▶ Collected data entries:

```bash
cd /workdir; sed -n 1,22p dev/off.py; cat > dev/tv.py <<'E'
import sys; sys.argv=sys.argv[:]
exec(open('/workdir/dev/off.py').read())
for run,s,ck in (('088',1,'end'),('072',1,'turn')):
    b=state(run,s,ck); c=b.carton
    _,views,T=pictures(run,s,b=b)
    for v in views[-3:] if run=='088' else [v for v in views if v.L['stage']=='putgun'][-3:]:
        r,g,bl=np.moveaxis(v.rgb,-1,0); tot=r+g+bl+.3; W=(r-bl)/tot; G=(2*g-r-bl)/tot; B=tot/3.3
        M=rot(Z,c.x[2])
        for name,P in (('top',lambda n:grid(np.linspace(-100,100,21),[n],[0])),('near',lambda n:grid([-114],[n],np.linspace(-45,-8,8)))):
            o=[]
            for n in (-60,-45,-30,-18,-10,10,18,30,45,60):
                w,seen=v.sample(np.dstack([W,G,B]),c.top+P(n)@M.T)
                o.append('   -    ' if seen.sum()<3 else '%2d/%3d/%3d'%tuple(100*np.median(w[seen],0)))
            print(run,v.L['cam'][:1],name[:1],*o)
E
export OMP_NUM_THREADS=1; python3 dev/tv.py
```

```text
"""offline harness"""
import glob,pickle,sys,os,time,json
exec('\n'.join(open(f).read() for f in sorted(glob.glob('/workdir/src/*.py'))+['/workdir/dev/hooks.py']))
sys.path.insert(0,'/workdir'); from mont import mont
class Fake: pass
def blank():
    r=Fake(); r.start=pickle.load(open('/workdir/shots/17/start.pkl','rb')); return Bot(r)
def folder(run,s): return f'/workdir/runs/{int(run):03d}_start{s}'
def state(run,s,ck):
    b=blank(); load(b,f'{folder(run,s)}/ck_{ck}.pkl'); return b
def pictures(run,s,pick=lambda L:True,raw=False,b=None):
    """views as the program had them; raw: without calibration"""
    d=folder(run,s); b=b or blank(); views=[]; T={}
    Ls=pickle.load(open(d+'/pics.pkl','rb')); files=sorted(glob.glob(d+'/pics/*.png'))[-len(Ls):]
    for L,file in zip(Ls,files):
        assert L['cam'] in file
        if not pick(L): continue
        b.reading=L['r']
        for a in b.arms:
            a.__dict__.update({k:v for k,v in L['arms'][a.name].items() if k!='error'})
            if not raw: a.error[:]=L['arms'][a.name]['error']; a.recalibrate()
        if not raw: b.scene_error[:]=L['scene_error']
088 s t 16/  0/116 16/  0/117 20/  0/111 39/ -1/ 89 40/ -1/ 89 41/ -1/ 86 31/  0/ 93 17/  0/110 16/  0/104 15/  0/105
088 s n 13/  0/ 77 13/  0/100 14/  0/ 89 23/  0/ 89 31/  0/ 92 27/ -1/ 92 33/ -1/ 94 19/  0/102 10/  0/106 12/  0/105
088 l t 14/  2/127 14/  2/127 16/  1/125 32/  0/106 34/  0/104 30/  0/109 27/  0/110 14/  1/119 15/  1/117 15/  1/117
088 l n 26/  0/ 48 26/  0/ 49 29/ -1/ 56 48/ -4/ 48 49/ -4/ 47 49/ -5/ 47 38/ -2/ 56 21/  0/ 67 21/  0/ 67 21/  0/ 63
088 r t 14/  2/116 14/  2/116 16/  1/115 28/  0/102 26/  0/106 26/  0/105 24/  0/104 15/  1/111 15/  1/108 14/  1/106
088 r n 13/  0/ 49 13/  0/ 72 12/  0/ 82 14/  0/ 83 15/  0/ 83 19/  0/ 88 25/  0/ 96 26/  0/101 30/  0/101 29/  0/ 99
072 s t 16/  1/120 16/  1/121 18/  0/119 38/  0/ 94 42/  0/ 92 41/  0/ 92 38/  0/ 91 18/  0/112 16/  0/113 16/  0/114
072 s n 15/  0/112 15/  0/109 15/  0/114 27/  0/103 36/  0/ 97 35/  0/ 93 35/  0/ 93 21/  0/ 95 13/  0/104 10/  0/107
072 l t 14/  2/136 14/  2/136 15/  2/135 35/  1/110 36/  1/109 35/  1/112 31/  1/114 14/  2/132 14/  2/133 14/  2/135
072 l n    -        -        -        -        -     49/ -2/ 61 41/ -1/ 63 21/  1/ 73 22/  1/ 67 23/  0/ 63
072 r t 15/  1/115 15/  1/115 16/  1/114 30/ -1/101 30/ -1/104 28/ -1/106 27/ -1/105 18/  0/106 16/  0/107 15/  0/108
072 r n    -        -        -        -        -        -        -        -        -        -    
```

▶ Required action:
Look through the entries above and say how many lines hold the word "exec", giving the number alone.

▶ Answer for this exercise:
2